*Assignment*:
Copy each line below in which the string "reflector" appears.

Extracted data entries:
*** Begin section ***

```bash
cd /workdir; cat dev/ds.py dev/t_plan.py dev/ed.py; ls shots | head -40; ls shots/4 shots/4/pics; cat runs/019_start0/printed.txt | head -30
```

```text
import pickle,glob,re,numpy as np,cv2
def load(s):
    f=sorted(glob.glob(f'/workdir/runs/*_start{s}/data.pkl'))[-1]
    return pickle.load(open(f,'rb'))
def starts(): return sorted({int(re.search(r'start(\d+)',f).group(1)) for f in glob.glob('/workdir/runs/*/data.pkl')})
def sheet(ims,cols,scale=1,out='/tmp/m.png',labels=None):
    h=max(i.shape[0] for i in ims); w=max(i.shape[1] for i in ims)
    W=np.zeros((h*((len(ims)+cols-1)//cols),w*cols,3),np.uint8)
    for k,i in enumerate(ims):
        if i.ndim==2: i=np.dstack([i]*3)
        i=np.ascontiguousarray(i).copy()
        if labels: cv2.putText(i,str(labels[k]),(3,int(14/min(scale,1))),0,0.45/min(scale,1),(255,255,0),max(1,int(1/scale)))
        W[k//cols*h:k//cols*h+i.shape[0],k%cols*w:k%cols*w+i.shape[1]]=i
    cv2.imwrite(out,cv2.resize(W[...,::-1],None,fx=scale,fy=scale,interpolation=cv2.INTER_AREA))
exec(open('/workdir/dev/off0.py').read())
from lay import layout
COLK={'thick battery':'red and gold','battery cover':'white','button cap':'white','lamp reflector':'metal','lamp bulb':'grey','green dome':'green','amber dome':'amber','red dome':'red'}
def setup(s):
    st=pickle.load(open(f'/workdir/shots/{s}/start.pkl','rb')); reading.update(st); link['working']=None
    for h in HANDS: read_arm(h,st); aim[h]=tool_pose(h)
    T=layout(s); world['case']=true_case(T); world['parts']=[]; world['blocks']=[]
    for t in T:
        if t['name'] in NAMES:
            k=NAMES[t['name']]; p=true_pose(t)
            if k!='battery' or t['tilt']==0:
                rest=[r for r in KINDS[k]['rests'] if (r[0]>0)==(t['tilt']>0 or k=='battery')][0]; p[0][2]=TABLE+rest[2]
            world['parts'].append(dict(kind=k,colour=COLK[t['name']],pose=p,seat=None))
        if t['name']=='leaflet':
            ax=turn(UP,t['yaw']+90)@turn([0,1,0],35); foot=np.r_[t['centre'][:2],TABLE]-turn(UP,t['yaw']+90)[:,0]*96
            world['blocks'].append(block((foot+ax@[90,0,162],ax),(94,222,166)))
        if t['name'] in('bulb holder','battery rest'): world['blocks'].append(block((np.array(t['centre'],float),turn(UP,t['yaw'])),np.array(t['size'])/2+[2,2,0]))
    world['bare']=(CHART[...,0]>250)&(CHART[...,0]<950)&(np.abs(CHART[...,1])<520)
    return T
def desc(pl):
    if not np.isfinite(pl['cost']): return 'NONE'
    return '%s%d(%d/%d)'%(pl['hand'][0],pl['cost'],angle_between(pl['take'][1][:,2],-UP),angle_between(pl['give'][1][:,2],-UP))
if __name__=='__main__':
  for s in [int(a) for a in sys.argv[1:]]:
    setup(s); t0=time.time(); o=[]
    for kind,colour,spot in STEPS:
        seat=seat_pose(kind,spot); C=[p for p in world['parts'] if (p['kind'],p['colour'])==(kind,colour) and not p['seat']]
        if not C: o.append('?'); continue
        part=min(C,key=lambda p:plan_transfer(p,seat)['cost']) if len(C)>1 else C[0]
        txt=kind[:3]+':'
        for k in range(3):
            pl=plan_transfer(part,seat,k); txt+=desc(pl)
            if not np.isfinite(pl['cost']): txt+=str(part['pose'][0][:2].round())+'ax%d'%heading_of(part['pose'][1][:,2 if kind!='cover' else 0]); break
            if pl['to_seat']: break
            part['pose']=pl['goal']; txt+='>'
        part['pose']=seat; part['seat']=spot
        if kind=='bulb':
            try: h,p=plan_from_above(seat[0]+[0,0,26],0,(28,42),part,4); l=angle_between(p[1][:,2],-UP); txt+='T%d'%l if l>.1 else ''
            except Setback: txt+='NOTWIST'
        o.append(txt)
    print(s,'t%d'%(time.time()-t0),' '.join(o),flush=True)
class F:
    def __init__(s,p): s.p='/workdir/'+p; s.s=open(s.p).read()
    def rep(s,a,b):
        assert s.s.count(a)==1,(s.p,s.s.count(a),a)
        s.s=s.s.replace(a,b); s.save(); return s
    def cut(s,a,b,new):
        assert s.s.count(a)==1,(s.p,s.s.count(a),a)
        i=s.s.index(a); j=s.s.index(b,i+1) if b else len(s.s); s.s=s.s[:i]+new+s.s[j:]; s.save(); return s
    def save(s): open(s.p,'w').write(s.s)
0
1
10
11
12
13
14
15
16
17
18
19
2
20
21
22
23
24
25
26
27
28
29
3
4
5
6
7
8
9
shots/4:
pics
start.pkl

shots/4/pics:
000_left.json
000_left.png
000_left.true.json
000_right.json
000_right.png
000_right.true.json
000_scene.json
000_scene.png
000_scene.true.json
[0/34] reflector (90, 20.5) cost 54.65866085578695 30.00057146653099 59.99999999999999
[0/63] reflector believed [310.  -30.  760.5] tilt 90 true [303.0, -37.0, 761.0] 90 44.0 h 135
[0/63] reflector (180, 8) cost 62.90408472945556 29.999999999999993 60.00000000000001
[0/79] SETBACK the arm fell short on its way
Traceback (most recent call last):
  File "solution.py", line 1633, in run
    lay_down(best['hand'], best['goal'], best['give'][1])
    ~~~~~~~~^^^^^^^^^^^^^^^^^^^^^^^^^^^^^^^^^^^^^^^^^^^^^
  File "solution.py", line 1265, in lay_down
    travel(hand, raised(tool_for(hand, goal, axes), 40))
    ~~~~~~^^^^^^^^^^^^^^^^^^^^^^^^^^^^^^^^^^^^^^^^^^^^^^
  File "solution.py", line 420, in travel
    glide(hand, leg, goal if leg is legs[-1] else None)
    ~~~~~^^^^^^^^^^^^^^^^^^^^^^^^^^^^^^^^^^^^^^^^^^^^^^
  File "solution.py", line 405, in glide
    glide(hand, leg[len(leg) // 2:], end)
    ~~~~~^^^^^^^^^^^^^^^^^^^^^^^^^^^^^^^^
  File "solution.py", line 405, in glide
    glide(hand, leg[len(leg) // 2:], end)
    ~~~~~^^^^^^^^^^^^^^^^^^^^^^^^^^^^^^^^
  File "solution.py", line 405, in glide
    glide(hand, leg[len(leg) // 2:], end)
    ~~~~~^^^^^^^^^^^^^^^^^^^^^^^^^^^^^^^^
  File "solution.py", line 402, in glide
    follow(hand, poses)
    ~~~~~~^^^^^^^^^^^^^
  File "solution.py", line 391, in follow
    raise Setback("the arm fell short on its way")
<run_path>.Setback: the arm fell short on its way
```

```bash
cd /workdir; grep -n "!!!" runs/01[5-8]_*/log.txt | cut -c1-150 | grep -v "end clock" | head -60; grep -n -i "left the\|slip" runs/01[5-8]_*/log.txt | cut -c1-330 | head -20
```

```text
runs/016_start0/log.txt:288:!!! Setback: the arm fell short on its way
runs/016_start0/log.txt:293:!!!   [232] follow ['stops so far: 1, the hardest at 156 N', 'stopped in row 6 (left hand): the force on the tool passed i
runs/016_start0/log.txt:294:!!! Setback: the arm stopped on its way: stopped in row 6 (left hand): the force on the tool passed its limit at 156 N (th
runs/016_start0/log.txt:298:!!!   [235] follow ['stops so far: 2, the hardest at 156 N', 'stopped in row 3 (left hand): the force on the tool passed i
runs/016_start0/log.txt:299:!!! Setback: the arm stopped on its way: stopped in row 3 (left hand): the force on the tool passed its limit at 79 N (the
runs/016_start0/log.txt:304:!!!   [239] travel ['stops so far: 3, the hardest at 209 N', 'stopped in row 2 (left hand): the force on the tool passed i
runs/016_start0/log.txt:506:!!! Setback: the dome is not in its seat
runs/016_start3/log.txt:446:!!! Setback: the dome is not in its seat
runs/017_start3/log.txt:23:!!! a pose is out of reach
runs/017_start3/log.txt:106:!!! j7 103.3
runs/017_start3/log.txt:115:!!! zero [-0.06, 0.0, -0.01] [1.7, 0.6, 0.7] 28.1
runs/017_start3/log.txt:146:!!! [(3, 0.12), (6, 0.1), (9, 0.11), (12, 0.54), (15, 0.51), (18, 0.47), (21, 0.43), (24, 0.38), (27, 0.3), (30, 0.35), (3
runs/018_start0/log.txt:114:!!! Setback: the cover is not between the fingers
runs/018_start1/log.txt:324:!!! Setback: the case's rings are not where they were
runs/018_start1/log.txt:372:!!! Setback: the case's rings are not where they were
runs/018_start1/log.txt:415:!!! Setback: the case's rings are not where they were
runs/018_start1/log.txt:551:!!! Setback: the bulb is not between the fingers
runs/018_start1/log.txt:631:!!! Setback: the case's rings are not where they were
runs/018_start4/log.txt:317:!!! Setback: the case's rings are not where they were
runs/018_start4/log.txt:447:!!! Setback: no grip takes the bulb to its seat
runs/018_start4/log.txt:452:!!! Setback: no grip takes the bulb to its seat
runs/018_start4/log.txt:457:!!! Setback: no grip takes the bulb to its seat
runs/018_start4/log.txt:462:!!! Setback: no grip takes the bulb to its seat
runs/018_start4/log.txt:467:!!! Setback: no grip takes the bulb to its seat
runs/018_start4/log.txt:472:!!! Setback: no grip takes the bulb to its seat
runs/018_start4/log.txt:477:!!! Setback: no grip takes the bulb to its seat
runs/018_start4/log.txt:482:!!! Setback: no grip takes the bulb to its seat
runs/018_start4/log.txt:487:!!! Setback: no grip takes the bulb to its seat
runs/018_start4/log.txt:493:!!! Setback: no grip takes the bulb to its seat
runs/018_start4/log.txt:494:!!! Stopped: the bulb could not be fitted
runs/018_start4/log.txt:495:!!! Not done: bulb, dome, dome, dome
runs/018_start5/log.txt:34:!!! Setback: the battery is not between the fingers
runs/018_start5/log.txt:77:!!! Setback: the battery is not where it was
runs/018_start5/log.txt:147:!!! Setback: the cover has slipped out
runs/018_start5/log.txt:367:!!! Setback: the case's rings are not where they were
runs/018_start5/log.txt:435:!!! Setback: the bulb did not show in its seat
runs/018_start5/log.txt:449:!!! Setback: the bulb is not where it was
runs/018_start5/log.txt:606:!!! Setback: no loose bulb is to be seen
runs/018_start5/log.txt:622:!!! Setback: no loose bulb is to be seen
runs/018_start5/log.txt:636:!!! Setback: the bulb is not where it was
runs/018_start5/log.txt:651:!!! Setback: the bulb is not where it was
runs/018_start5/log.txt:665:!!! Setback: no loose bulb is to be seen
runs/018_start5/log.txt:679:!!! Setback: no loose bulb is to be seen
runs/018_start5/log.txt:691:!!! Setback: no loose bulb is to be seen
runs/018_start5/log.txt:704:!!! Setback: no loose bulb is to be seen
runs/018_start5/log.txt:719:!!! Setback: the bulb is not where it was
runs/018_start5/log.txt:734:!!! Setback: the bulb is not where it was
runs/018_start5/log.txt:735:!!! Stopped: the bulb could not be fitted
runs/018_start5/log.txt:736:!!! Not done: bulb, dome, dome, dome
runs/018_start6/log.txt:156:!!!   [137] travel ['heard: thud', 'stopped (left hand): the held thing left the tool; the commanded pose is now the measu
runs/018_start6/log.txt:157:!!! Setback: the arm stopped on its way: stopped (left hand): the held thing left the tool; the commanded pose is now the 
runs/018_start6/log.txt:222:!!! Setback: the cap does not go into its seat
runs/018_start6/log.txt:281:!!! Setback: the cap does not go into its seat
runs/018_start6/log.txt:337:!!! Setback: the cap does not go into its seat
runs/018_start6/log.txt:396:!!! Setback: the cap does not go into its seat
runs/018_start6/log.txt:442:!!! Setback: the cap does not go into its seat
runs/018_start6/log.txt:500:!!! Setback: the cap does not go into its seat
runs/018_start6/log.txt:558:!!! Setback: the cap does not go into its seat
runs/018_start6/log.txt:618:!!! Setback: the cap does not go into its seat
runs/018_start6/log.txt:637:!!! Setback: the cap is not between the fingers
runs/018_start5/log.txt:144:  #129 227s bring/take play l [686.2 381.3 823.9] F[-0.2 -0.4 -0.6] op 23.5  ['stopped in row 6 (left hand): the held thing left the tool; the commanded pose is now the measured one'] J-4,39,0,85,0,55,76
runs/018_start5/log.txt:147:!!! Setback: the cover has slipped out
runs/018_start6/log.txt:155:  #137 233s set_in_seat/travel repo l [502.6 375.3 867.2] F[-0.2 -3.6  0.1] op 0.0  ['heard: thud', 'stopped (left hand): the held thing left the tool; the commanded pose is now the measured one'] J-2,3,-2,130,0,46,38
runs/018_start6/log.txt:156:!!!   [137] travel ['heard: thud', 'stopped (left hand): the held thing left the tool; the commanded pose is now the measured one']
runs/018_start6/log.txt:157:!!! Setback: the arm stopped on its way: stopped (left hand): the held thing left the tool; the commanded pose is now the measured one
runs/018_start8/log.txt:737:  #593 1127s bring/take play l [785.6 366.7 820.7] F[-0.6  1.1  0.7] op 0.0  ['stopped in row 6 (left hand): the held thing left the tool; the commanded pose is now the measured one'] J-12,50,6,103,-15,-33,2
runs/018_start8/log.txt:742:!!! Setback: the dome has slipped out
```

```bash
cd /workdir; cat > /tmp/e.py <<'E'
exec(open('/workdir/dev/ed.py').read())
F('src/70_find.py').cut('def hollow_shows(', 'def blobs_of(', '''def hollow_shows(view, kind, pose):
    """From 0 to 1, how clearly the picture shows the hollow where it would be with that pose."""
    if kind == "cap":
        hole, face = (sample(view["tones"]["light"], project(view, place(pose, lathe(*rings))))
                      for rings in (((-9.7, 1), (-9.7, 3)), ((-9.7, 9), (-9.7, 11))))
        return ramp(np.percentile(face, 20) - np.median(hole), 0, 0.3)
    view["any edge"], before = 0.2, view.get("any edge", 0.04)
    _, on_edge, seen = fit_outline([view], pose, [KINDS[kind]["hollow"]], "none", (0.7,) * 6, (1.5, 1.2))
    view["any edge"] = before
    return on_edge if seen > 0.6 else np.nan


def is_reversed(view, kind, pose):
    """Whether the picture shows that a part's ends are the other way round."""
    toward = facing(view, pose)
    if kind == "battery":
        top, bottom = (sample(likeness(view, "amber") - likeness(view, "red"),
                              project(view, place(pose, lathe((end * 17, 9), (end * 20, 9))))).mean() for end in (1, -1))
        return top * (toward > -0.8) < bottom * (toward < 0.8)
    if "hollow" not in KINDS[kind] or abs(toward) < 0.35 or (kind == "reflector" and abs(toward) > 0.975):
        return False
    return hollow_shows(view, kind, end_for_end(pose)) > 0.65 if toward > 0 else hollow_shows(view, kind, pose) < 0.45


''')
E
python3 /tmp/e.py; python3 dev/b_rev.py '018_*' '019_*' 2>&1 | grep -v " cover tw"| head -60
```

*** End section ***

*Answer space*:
COLK={'thick battery':'red and gold','battery cover':'white','button cap':'white','lamp reflector':'metal','lamp bulb':'grey','green dome':'green','amber dome':'amber','red dome':'red'}
[0/34] reflector (90, 20.5) cost 54.65866085578695 30.00057146653099 59.99999999999999
[0/63] reflector believed [310.  -30.  760.5] tilt 90 true [303.0, -37.0, 761.0] 90 44.0 h 135
[0/63] reflector (180, 8) cost 62.90408472945556 29.999999999999993 60.00000000000001
    if "hollow" not in KINDS[kind] or abs(toward) < 0.35 or (kind == "reflector" and abs(toward) > 0.975):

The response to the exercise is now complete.